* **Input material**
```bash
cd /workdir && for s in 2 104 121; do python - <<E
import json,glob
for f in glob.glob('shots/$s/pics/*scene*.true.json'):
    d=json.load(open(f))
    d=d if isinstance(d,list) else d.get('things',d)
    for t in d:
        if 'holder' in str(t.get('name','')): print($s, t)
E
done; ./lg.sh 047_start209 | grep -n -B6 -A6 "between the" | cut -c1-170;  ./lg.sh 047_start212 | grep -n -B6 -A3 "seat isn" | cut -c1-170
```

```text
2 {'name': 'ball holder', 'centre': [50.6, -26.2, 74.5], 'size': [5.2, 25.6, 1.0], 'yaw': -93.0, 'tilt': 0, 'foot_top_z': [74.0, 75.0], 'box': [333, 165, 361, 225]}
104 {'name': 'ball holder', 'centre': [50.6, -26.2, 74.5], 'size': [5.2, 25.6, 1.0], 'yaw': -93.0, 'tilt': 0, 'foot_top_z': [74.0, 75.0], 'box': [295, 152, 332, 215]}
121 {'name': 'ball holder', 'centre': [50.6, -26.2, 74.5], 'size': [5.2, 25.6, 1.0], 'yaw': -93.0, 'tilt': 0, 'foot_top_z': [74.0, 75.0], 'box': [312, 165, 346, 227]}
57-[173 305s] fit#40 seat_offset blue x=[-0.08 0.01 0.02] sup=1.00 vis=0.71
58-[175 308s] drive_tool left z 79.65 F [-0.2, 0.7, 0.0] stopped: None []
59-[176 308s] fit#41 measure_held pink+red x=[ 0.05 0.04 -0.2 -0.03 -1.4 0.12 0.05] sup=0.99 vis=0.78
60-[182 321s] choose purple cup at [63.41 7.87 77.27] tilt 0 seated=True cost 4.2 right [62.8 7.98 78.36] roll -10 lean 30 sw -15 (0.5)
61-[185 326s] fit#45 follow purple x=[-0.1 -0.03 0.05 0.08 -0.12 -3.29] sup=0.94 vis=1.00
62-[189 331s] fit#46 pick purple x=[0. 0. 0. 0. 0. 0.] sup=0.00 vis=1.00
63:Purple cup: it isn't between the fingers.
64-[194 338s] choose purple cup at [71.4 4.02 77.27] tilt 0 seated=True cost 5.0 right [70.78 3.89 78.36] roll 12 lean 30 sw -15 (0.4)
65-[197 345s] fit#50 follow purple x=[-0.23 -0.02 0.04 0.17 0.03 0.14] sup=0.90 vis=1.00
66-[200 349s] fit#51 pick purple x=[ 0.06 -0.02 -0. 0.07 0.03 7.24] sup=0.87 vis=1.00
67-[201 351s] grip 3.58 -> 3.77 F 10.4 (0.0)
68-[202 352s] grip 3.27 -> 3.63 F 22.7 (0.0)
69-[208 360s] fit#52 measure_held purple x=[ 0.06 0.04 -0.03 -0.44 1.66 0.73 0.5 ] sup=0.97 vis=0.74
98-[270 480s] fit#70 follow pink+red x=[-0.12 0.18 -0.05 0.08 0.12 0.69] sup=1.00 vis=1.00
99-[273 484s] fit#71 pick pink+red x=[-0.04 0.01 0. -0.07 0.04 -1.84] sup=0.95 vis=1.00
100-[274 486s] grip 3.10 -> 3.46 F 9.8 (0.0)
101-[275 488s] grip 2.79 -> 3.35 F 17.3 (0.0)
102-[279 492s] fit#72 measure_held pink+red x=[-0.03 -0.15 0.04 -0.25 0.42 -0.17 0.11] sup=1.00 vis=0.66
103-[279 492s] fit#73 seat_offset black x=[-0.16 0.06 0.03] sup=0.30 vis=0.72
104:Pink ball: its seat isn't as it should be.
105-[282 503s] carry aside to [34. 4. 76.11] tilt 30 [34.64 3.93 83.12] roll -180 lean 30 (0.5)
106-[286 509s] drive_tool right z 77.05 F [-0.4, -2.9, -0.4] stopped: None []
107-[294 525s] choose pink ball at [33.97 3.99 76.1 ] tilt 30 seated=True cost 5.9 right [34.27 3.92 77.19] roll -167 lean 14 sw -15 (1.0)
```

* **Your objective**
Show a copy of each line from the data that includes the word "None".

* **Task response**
58-[175 308s] drive_tool left z 79.65 F [-0.2, 0.7, 0.0] stopped: None []
106-[286 509s] drive_tool right z 77.05 F [-0.4, -2.9, -0.4] stopped: None []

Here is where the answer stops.